Patrimonio, – arquitectónico -, y Academia

El patrimonio puede definirse como la afirmación de una auténtica herencia que se concreta en la selección y apropiación de un conjunto de bienes y manifestaciones culturales de una sociedad determinada y en un tiempo específico.

Solo hay una auténtica herencia cuando con argumentos y sentimientos se criba y se selecciona el patrimonio que interesa. Por este motivo heredar es reafirmar una conminación y no un simple recibir dado.

Bajo esta perspectiva la arquitectura patrimonial que heredamos será herencia. Heredamos la arquitectura que nos sirve para atestiguar el hecho de que somos lo que heredamos.

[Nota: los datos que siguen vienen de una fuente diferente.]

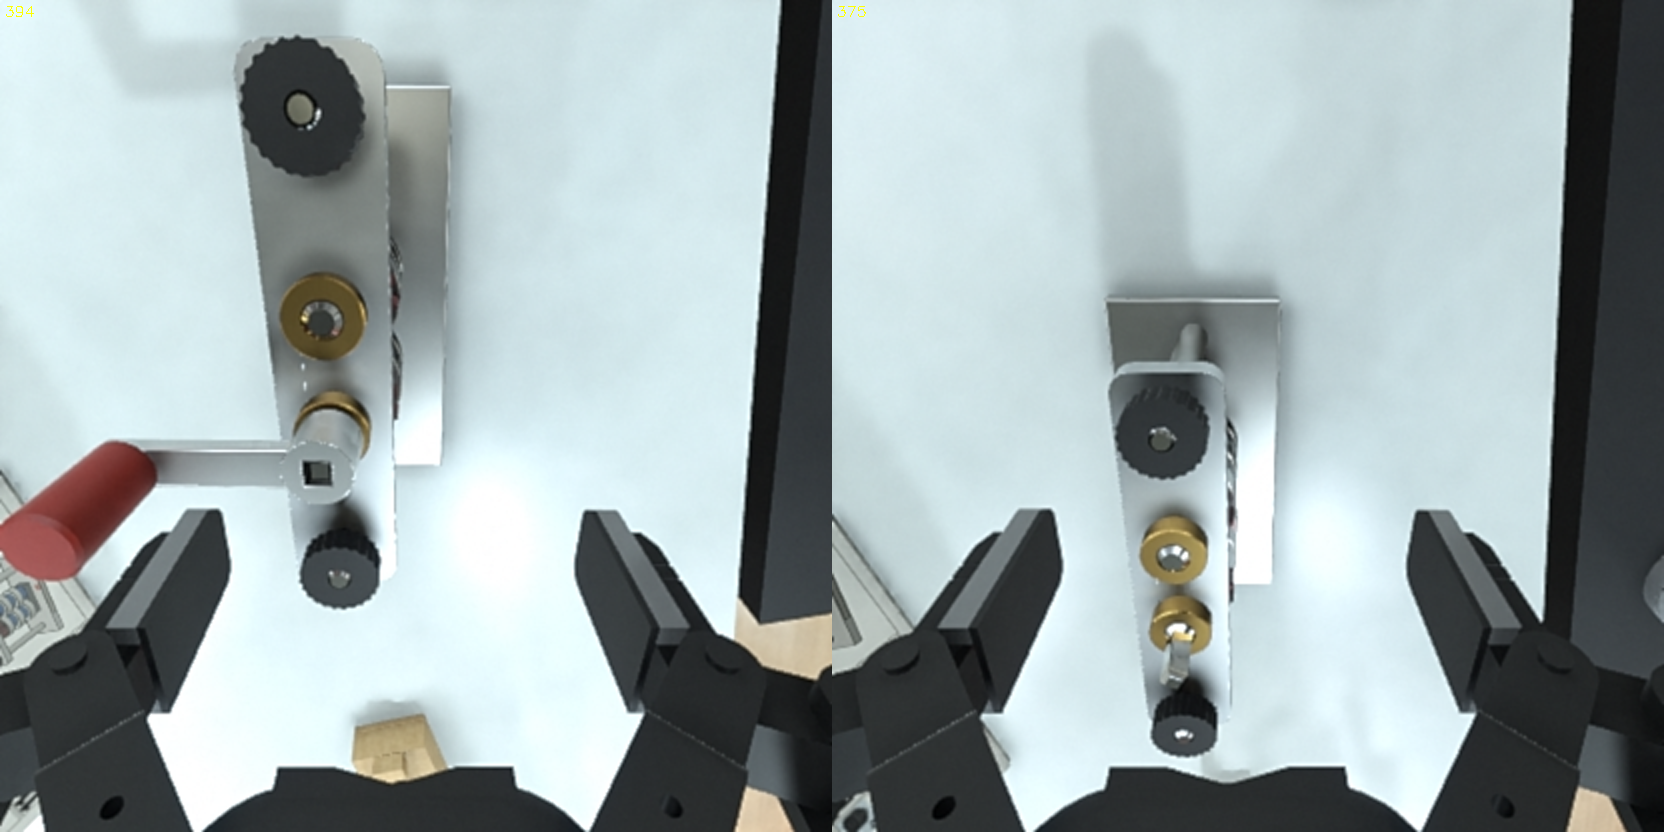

De este modo se puede plantear esta hipótesis inicial: que heredar arquitectura patrimonial no es en esencia recibir algo, una construcción o un conjunto urbano que se pueden poseer. Heredar arquitectura patrimonial en sentido profundo significa tener una afirmación activa y responder a un compromiso. Supone también iniciativa, firma o refrendación de una selección.

Heredar arquitectura patrimonial significará en consecuencia clasificar, escoger, reclasificar y hacer memoria pero únicamente de lo significativo. Solo se evaluará la arquitectura que interesa, conmueve y tiene sentido profundo para la vida de una comunidad.

En el momento en que una construcción o un conjunto urbano son considerados como patrimoniales se está emitiendo un mensaje determinado que tiene que ver con una forma de cultura la cual se pretende visualizar en un tiempo concreto.

¿Pero quién define y cómo debe ser definido el patrimonio arquitectónico? Las comunidades y los colectivos definen sus elementos representativos en su acción diaria; mientras que el poder político y su brazo ejecutor, – los técnicos -, convierten en categorías supuestamente representativas algunos de esos elementos en virtud de necesidades específicas, retroalimentado el valor de los bienes patrimoniales que se presumen significativos.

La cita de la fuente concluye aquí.